Vogt’s latest film is anything but innocent, focusing on four children discovering their dark secret powers when the adults are not around. It sounds familiar, but this slow-burn of unrelenting horror will be far too much for the average viewer. Vogt does not deliver his brand of evil for shock value. His cold, calculating tale slowly unfolds to reveal the darkness that resides in some children and what they are capable of – killing insects, harming animals, and causing emotional and physical pain to friends.
It all begins with innocent playtime. Young Ida, her autistic sister Anna, and their parents, recently move into a new neighborhood during the Nordic summer. Ida is jealous of her sister due to the attention she gets. She even goes as far as pinching Anna very hard, knowing that her sister will not react and does not have the capability of telling on her.

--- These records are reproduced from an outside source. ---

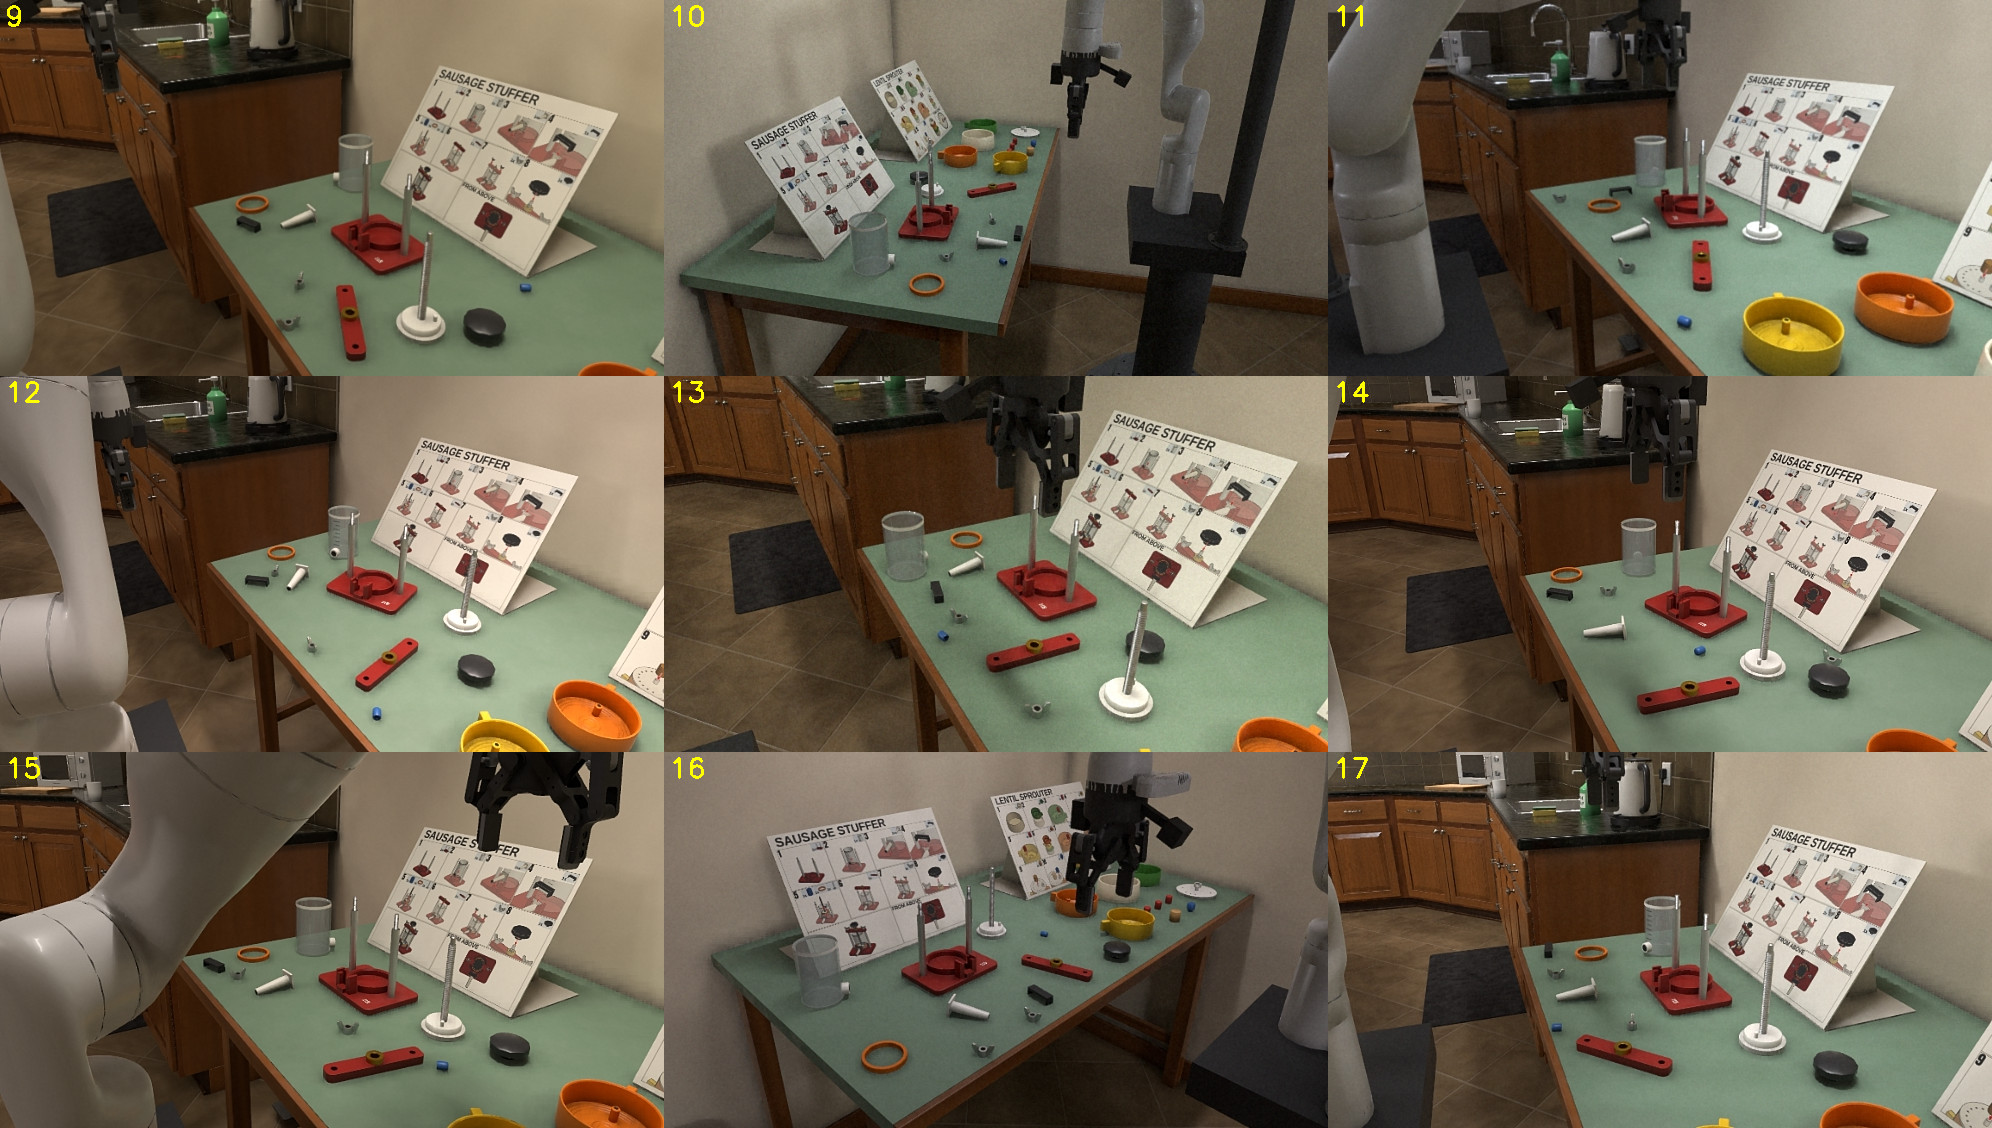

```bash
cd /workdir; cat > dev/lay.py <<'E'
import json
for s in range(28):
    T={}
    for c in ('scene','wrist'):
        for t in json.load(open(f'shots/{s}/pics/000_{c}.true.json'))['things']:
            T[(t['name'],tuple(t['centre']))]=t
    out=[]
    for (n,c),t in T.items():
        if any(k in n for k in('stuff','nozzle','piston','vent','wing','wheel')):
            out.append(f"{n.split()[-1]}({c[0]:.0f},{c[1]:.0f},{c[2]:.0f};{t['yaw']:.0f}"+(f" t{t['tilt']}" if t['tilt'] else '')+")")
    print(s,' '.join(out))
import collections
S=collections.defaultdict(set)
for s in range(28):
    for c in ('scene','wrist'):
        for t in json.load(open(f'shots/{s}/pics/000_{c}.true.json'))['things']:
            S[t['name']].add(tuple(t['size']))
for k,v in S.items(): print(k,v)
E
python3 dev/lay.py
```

Already we are privy to Ida’s mean streak, a very possible bad seed until she meets Ben who proves to be far more sadistic. But, I’m getting ahead of myself. It starts off as little kids getting to know one another, then the whole meet and greet takes a mysterious turn as Ben guides Ida into the forest and displays some kind of psychokinesis. At first, it’s fun and games, and Ben invites Ida to discover what powers she may have.
Then there is the introduction of Aisha, a very sweet child that somehow has a sort of telekinesis and is able to communicate with Ida’s sister. Once Anna is welcomed into the fold, she proves to be nearly as powerful as Ben. This causes a rift between Ben and the others. After all, he introduced the kids’ powers to one another and he becomes meaner and deadlier.
What transpires feels all too real. As hard as it is to watch, I could not take my eyes off the screen. Vogt’s film is emotionally exhausting, near poetic, a dark fable on the fantastic side that grips your heart and may also make you dizzy from the sheer power and simplistic brutality that we are subjected to.
The Innocents toys with our emotions and packs a helluva wallop that will leave a bad taste for some. Others will consider Vogt’s film a modern day classic thriller that will bring to mind the very worst of children portrayed in horror movies: the child in the basement in Night of the Living Dead, the creepy twins, Holland and Niles form the 1972 shocker The Other, and the other set of terrible twins from The Shining. Vogt’s tale of these special children is not blatant horror. It is one of self-discovery, redemption and the line that can be drawn, even by children, between good and evil, which makes his film all the more compelling.